RNAi-Dependent and Independent Control of LINE1 Accumulation and Mobility in Mouse Embryonic Stem Cells

In most mouse tissues, long-interspersed elements-1 (L1s) are silenced via methylation of their 5′-untranslated regions (5′-UTR). A gradual loss-of-methylation in pre-implantation embryos coincides with L1 retrotransposition in blastocysts, generating potentially harmful mutations. Here, we show that Dicer- and Ago2-dependent RNAi restricts L1 accumulation and retrotransposition in undifferentiated mouse embryonic stem cells (mESCs), derived from blastocysts.
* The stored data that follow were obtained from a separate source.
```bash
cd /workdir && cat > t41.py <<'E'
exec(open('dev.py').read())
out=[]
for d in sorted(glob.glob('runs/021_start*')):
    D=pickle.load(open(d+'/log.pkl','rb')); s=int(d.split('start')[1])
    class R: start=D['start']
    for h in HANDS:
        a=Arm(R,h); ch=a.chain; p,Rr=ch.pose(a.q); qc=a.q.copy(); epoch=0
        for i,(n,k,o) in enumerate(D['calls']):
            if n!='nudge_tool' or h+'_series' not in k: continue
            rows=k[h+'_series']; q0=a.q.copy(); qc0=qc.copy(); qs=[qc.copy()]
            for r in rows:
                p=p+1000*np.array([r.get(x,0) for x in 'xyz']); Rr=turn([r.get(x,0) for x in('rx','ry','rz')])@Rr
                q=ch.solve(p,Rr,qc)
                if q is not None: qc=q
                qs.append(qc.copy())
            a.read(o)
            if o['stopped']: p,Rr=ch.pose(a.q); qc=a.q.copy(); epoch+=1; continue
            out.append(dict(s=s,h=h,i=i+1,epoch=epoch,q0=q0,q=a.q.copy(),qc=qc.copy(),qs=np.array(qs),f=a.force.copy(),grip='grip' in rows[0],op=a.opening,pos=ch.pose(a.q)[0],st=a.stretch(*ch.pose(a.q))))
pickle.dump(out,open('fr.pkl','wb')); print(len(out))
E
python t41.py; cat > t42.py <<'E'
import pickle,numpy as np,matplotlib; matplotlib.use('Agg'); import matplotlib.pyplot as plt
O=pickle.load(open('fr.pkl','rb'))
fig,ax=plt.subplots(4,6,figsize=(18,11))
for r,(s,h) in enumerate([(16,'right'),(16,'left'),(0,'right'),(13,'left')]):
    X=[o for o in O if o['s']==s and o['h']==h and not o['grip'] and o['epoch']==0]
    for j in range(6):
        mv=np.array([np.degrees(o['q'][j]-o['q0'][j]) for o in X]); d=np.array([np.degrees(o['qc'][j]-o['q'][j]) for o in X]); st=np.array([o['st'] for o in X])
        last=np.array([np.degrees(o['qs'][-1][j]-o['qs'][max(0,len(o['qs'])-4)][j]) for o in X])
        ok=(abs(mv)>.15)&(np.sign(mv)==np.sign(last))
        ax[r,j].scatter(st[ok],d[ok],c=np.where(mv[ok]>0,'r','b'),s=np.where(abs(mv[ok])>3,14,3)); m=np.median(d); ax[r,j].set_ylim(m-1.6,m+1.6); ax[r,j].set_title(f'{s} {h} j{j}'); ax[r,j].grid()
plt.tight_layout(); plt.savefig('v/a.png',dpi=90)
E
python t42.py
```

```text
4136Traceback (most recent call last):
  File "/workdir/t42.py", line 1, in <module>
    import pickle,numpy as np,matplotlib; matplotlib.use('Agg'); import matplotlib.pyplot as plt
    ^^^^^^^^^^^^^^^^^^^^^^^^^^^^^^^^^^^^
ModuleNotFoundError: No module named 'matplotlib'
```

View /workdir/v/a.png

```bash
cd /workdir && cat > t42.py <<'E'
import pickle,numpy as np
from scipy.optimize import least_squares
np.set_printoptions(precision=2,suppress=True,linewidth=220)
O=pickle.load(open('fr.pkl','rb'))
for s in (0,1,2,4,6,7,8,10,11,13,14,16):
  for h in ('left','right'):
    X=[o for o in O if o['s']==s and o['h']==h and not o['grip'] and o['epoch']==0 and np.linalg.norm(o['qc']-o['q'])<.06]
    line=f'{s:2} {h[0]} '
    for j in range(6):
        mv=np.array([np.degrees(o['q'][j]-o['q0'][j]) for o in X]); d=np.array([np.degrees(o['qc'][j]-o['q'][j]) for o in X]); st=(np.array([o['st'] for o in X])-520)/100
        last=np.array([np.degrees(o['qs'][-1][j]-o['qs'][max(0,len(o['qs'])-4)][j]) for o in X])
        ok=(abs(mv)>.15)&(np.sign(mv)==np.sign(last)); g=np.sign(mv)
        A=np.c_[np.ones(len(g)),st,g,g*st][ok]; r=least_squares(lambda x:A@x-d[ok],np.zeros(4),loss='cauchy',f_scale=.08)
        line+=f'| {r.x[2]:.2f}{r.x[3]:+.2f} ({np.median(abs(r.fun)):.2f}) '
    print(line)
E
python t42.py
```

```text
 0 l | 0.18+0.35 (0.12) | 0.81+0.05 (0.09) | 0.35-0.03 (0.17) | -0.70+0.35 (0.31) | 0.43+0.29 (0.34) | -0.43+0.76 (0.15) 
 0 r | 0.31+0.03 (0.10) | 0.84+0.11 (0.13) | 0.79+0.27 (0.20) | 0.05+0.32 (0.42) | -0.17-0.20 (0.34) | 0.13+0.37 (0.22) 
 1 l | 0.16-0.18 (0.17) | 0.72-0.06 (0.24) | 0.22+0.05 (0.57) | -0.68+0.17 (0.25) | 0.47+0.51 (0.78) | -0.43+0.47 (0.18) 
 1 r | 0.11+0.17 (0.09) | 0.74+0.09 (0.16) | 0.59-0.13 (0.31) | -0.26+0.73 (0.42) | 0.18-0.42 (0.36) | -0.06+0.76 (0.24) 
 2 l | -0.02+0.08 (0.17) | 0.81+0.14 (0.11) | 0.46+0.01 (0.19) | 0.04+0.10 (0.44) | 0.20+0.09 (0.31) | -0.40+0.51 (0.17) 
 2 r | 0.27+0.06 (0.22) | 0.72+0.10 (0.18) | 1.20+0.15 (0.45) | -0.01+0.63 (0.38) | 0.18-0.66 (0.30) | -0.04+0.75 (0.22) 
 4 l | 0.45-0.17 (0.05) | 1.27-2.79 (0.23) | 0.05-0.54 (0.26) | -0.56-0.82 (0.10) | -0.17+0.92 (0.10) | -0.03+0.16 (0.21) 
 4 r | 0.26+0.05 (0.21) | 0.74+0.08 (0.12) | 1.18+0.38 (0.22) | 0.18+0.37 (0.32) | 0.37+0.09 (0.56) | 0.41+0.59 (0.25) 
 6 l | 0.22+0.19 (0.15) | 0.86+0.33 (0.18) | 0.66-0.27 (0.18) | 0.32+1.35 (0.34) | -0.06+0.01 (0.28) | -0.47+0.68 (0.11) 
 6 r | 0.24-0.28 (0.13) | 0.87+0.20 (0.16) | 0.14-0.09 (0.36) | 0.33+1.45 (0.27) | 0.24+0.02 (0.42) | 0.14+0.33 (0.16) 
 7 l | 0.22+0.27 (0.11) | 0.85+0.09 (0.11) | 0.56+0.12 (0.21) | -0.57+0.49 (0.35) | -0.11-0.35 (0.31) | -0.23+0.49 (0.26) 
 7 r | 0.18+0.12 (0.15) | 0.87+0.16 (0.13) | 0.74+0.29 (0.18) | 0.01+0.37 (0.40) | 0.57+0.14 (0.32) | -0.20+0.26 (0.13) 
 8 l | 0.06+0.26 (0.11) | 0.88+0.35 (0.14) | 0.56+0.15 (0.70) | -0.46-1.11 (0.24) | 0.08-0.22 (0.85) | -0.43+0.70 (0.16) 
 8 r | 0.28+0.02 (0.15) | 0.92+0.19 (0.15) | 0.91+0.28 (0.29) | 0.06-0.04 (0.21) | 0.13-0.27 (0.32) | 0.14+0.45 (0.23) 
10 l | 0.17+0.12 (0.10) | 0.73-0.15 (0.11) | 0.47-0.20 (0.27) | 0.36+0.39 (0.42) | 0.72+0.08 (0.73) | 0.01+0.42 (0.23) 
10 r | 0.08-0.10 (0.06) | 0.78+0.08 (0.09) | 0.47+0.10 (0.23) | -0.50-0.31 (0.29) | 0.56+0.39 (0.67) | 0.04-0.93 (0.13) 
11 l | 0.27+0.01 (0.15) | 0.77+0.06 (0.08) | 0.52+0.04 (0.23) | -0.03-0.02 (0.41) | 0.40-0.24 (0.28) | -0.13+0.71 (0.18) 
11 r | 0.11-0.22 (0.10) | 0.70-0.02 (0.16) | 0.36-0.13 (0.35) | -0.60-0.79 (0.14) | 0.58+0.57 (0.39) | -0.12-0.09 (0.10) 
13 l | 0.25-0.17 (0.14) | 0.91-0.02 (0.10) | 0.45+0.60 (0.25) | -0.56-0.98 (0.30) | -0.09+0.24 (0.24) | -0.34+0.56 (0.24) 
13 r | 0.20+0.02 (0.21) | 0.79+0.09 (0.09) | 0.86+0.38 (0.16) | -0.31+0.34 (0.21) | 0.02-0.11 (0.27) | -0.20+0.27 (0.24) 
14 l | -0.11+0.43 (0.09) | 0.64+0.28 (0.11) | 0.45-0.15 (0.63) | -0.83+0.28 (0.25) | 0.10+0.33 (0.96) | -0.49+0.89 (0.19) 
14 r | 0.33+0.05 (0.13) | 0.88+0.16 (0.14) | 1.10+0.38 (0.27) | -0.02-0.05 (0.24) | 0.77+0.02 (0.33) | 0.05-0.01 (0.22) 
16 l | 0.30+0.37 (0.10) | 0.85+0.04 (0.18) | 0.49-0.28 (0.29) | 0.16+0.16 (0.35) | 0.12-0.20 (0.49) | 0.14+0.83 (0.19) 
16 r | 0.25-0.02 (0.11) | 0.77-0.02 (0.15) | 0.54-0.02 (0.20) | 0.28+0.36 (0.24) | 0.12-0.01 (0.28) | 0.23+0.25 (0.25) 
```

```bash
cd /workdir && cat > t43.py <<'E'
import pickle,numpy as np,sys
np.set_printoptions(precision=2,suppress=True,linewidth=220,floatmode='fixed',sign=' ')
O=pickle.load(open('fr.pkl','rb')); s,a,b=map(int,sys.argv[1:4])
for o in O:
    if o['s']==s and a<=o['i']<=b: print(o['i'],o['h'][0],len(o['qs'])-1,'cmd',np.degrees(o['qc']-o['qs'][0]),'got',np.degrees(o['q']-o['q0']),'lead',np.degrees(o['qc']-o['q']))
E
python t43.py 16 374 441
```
RNAi correlates with production of Dicer-dependent 22-nt small RNAs mapping to overlapping sense/antisense transcripts produced from the L1 5′-UTR. However, RNA-surveillance pathways simultaneously degrade these transcripts and, consequently, confound the anti-L1 RNAi response. In Dicer ^−/− mESC complementation experiments involving ectopic Dicer expression, L1 silencing was rescued in cells in which microRNAs remained strongly depleted. Furthermore, these cells proliferated and differentiated normally, unlike their non-complemented counterparts. These results shed new light on L1 biology, uncover defensive, in addition to regulatory roles for RNAi, and raise questions on the differentiation defects of Dicer ^−/− mESCs.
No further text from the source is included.